Isabelle, veillant jour et nuit sa fille, attribuait l’égarement d’esprit de la pauvre enfant à la violence de la fièvre et au terrible souvenir du carnage des habitants de Saint-Pierre. Un grand abattement, une extrême faiblesse, succédèrent à la maladie de Jeannette ; revenue à Domrémy, elle dut rester au lit pendant quelques semaines, mais ses rêves lui retraçaient les mêmes images que son délire. Elle éprouva d’ailleurs un vif chagrin : sa marraine avait été, sans que l’on pût s’expliquer cette cruauté, l’une des victimes des Anglais ; son cadavre fut retrouvé percé de coups. Jeannette pleura Sybille, autant par tendre affection que par regret d’être à jamais séparée de celle qui lui contait de si merveilleuses légendes, d’ailleurs à jamais gravées dans sa mémoire.

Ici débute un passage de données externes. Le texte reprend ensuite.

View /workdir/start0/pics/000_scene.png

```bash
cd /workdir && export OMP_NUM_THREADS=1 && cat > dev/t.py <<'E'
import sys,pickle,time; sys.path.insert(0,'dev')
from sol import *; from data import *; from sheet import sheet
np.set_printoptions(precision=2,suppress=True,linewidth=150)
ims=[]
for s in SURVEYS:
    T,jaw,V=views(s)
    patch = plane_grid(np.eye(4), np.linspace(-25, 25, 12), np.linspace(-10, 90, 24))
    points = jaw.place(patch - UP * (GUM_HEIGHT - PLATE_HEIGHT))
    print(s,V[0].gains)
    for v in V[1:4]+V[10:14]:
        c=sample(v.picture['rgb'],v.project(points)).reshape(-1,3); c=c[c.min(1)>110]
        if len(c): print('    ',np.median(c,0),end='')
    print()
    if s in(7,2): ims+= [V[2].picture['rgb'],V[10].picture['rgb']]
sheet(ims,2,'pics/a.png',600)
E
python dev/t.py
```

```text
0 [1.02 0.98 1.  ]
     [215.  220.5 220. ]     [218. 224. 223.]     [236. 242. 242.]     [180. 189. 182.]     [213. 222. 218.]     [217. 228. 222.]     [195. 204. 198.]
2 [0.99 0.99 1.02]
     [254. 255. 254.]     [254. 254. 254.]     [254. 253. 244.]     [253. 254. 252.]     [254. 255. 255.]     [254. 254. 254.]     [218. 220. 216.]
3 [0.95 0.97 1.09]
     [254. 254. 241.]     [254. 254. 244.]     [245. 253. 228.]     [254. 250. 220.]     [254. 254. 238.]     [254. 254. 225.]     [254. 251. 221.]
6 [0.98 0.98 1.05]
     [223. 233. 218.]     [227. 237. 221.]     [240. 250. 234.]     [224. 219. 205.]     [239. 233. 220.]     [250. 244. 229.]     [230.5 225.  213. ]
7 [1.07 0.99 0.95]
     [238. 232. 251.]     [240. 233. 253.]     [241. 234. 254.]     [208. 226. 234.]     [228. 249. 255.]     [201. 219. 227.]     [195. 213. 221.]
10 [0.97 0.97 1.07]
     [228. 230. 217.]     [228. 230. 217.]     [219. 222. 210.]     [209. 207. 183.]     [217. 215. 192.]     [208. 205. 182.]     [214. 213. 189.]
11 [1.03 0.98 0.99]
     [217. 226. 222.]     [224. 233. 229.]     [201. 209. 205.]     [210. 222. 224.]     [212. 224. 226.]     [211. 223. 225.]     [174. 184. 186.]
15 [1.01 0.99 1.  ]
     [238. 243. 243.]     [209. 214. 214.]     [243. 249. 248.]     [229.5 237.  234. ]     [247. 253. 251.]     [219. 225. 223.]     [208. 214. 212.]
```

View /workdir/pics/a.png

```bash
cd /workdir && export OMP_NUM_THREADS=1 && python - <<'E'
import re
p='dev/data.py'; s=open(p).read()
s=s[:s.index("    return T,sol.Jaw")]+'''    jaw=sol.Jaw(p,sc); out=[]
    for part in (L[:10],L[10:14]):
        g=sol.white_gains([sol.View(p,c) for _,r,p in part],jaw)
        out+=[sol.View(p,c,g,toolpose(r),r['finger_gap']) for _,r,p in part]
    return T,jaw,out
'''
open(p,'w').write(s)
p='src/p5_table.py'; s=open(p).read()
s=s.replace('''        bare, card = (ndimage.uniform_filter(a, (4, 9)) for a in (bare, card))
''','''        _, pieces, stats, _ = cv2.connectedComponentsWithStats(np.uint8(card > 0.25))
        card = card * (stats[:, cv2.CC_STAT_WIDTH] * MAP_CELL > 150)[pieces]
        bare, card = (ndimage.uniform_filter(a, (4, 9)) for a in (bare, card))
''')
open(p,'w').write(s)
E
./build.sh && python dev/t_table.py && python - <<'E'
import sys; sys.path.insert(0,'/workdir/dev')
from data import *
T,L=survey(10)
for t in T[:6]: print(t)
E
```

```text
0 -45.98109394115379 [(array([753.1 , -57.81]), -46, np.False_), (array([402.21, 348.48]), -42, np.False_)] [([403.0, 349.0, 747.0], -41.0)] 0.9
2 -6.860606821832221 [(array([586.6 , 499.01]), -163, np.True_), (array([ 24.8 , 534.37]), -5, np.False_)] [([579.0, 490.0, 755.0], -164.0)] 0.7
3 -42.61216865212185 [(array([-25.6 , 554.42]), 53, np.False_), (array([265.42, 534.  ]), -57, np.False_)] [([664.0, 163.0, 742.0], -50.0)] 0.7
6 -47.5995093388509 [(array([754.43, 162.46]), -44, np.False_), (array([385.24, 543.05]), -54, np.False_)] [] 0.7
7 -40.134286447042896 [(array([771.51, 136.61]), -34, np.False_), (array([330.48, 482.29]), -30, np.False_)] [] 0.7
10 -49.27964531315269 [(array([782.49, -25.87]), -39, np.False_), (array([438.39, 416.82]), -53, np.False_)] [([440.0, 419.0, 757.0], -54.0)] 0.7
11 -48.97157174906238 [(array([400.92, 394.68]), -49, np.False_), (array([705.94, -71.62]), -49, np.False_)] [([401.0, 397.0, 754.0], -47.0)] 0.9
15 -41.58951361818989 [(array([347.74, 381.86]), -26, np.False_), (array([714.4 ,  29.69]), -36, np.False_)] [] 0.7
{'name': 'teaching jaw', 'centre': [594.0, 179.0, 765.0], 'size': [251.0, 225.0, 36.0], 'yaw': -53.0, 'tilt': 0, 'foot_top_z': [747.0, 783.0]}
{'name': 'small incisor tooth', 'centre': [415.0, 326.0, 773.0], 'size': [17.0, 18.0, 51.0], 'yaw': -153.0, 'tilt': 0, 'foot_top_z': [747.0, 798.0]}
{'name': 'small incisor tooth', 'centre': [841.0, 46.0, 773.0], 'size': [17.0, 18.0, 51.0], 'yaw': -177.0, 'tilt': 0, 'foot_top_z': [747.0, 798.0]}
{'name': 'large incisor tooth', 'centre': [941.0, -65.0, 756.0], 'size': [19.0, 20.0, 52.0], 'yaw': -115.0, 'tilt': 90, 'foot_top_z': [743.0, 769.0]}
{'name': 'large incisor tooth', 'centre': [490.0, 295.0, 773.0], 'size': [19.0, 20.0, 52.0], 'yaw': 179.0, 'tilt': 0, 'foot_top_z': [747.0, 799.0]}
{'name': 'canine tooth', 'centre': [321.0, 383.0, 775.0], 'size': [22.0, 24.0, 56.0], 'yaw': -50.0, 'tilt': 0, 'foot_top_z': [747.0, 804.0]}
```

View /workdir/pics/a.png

Deux mois se passèrent. Jeannette touchait à l’âge de quatorze ans ; elle semblait revenue à la santé ; cependant, les symptômes de sa puberté n’ayant pas paru, elle ressentait fréquemment des douleurs de tête presque intolérables, suivies de vertiges et d’éblouissements. Isabelle, d’autant plus inquiète qu’elle se rappelait les paroles du médecin, alla de nouveau le consulter ; il répondit : « — que l’émotion violente causée par l’invasion des Anglais et par le spectacle de leurs cruautés avait dû jeter une perturbation profonde dans l’organisation de la jeune fille ; mais que ses maux cesseraient lorsque, plus tard sans doute, les lois de la nature suivraient leur cours. »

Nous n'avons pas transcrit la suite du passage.